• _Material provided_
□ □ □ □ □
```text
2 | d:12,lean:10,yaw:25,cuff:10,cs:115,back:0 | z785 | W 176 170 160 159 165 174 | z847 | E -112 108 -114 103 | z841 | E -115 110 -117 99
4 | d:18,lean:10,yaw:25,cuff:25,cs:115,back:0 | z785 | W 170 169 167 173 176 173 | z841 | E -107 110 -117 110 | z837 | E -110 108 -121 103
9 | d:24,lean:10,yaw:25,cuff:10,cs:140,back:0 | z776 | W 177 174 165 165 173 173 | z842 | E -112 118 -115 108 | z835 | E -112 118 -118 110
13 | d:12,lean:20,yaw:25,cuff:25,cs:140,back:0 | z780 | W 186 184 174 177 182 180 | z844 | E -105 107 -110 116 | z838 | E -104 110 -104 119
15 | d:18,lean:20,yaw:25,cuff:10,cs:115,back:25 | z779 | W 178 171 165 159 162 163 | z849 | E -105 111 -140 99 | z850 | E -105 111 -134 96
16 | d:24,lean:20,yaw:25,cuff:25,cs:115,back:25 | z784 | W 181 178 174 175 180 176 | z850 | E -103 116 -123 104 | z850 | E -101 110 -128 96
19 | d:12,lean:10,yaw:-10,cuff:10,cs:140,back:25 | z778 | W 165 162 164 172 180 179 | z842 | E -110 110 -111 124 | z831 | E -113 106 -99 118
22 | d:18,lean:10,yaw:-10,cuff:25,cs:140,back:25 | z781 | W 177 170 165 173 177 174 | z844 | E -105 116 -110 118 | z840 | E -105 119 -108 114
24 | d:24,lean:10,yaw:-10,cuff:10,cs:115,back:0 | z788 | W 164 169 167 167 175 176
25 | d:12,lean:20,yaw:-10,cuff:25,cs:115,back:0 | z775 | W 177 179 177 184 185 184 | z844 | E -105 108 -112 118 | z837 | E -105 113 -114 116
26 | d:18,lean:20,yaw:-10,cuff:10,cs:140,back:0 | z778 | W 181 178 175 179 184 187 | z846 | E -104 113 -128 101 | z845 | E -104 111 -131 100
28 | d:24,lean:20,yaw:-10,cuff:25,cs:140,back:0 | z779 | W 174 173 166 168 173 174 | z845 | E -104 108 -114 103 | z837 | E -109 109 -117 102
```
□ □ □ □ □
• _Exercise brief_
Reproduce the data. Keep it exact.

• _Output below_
```text
2 | d:12,lean:10,yaw:25,cuff:10,cs:115,back:0 | z785 | W 176 170 160 159 165 174 | z847 | E -112 108 -114 103 | z841 | E -115 110 -117 99
4 | d:18,lean:10,yaw:25,cuff:25,cs:115,back:0 | z785 | W 170 169 167 173 176 173 | z841 | E -107 110 -117 110 | z837 | E -110 108 -121 103
9 | d:24,lean:10,yaw:25,cuff:10,cs:140,back:0 | z776 | W 177 174 165 165 173 173 | z842 | E -112 118 -115 108 | z835 | E -112 118 -118 110
13 | d:12,lean:20,yaw:25,cuff:25,cs:140,back:0 | z780 | W 186 184 174 177 182 180 | z844 | E -105 107 -110 116 | z838 | E -104 110 -104 119
15 | d:18,lean:20,yaw:25,cuff:10,cs:115,back:25 | z779 | W 178 171 165 159 162 163 | z849 | E -105 111 -140 99 | z850 | E -105 111 -134 96
16 | d:24,lean:20,yaw:25,cuff:25,cs:115,back:25 | z784 | W 181 178 174 175 180 176 | z850 | E -103 116 -123 104 | z850 | E -101 110 -128 96
19 | d:12,lean:10,yaw:-10,cuff:10,cs:140,back:25 | z778 | W 165 162 164 172 180 179 | z842 | E -110 110 -111 124 | z831 | E -113 106 -99 118
22 | d:18,lean:10,yaw:-10,cuff:25,cs:140,back:25 | z781 | W 177 170 165 173 177 174 | z844 | E -105 116 -110 118 | z840 | E -105 119 -108 114
24 | d:24,lean:10,yaw:-10,cuff:10,cs:115,back:0 | z788 | W 164 169 167 167 175 176
25 | d:12,lean:20,yaw:-10,cuff:25,cs:115,back:0 | z775 | W 177 179 177 184 185 184 | z844 | E -105 108 -112 118 | z837 | E -105 113 -114 116
26 | d:18,lean:20,yaw:-10,cuff:10,cs:140,back:0 | z778 | W 181 178 175 179 184 187 | z846 | E -104 113 -128 101 | z845 | E -104 111 -131 100
28 | d:24,lean:20,yaw:-10,cuff:25,cs:140,back:0 | z779 | W 174 173 166 168 173 174 | z845 | E -104 108 -114 103 | z837 | E -109 109 -117 102
```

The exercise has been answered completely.